It’s the year

Looking the past few days at the space I have at the townhouse, what we can reasonably use at the historic cemetery, and all the seedlings, I decided I would buy a 3rd seedling box. It is on its way.

And my husband and I agreed – this is the critical mass year. This is the year daylilies need to start going up north.
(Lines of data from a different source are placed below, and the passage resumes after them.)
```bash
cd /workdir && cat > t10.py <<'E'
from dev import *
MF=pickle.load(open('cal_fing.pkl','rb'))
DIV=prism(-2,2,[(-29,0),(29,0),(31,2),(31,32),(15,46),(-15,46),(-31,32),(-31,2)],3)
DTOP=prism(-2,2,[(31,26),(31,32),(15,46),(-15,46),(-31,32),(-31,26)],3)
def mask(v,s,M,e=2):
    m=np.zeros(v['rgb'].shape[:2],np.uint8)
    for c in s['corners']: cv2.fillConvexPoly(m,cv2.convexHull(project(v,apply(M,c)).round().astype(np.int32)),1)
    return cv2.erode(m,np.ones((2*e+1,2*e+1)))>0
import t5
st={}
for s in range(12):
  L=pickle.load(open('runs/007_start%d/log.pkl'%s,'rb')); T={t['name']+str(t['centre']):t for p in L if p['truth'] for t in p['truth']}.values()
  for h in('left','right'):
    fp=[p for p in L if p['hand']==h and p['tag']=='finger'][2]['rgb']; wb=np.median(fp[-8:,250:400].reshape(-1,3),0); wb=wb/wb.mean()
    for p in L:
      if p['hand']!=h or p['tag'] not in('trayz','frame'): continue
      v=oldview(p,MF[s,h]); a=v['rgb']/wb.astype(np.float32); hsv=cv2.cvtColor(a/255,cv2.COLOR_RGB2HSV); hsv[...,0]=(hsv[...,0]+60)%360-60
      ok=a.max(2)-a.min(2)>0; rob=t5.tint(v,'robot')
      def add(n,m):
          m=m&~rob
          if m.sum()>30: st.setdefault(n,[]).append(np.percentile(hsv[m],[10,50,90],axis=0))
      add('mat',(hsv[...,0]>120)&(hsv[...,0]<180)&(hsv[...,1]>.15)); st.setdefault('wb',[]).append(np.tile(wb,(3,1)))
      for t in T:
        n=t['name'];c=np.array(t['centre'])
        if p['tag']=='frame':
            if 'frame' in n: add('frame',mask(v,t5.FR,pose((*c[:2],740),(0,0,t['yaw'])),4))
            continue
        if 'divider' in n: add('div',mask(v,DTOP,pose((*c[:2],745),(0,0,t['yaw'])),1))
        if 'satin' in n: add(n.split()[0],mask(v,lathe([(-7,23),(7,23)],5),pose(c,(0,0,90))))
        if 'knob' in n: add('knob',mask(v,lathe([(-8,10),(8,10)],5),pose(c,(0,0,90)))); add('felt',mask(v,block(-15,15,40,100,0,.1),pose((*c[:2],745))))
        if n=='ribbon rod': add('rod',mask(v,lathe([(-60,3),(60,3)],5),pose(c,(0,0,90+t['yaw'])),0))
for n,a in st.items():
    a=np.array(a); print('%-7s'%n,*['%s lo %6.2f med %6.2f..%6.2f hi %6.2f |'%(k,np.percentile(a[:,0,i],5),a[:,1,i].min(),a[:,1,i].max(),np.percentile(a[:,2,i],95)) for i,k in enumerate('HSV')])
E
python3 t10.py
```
Now, for newcomers, we have land up in far northern Minnesota USA. Along with black bears, bobcats, coyotes, wolves, foxes, of course deer, and a veritable plethora of small game – rabbits, grouse, some squirrels … oh, and a porcupine who seems to have moved on, thank goodness, and a woodchuck who was moved on. Plus a variety of very cool birds including owls. This earth mama, with all the tenderhearted earth and creature loving kindness just oozing out of me in our first year up there, tried a raised bed hugelculture set of gardens (money I sincerely regret spending). They were a wreck within months and such a loss by year two that we pulled them in year three and set the camper over the top of the beds when we built out our shed to cabin. And that was that. Except that I kept propagating daylilies here.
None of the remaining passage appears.